In that light, the massive investments of billionaires into blockchain technologies and technofeudalist business models are obvious for what they are: investments by the wealthy in protecting the concept of wealth itself.
Investments in preventing a post-scarcity world where their wealth is meaningless.
Investments in keeping things the way they are, with them on top.



Do you still have the 97.5 tapes? Would love to re-listen to some of them.

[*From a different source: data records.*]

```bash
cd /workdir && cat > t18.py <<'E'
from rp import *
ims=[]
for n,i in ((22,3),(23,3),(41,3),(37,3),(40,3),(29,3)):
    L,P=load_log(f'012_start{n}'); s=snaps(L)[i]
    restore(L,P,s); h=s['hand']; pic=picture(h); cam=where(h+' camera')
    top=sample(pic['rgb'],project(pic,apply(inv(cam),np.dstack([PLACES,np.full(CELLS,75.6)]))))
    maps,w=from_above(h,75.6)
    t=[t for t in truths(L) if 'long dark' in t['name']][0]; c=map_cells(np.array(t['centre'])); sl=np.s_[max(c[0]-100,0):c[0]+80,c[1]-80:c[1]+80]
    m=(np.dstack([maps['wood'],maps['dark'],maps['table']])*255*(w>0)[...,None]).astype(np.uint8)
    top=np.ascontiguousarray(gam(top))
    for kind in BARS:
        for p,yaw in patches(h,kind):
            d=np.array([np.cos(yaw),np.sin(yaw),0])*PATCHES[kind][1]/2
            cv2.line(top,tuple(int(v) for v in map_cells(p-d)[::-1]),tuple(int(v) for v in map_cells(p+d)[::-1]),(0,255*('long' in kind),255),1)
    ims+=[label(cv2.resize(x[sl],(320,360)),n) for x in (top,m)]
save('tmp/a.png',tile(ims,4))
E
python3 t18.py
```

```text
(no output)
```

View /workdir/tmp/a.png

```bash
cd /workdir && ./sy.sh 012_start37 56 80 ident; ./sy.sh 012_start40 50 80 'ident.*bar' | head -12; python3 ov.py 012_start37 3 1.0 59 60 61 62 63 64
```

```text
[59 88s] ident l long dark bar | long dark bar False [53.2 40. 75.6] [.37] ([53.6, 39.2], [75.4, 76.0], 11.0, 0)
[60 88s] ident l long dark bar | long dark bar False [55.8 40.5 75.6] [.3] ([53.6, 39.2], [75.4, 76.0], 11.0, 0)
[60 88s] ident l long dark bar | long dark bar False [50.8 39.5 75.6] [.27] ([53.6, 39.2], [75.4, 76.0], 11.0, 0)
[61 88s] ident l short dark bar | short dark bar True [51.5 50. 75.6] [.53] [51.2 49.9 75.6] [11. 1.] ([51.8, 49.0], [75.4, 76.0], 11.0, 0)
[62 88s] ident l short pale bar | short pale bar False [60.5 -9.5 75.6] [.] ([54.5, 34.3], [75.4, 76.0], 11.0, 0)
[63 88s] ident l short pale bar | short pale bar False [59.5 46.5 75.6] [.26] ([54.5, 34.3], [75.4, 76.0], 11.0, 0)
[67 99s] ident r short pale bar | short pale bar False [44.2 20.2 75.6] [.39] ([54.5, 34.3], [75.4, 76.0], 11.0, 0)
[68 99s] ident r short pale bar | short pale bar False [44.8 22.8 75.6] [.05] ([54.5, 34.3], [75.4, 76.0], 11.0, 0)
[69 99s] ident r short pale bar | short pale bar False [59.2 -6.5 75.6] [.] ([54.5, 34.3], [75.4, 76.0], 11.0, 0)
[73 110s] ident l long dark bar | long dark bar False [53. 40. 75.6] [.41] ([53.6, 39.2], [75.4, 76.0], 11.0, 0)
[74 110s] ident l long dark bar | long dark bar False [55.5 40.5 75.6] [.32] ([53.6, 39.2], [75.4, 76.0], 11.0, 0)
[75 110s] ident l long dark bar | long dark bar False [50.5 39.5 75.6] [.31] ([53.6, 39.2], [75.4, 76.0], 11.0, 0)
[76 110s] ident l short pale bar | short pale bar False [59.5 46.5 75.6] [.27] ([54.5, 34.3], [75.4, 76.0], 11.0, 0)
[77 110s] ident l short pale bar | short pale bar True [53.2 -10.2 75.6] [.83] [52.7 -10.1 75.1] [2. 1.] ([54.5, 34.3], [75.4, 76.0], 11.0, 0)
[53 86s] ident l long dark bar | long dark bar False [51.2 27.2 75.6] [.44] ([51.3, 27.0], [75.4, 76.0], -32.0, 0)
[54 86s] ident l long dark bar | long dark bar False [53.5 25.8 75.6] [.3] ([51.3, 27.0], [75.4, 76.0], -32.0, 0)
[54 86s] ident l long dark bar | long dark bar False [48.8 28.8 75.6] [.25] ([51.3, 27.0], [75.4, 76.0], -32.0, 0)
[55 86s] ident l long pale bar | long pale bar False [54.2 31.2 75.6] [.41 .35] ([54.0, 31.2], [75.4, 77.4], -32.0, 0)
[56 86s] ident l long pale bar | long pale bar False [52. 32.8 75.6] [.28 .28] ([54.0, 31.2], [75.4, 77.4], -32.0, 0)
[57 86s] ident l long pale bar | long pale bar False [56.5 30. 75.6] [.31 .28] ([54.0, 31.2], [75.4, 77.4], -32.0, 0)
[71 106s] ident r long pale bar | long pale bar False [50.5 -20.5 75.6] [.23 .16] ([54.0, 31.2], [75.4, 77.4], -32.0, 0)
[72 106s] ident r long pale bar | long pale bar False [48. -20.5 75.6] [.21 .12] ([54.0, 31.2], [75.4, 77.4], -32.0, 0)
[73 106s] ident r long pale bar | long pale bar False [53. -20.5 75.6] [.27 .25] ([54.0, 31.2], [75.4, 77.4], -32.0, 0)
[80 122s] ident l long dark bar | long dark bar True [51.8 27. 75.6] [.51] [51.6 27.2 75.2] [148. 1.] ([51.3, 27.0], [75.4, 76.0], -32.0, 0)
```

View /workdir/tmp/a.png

I had a lot of fun with this. First, the Hitchhiker's tapes were actually given to me, rather than recorded by me. Second, I still have about 100 cassettes of Bill Hutton's shows. I'd like to share them on youtube, but copyright restrictions would require me to extract only Bill Hutton's "in-between bits", since the music is all copyrighted. Third, I learned a Dutch phrase, "Er is niet nenoeg vraag naar dit product", meaning "there is not enough demand for this product". I immediately thought of my band's first album. It was plenty scarce, but nobody cared. Therefore, I would suggest that it is the combination of demand, coupled with scarcity, that elevated prices, resulting in what some people call "wealth". In the absence of any Demand, Scarcity is irrelevant. As for actual wealth, I find it to be illusory, a human creation based on agreements. Confederate money started off having some value, then became worthless, but now has value again for collectors. It's the same money, but its value is assigned by people. A piece of land might have been poor for farming, but suddenly became "valuable" when a demand for petroleum emerged. I suppose it could be said that it is the illusory "system" of "agreements" that the "wealthy" wish to maintain.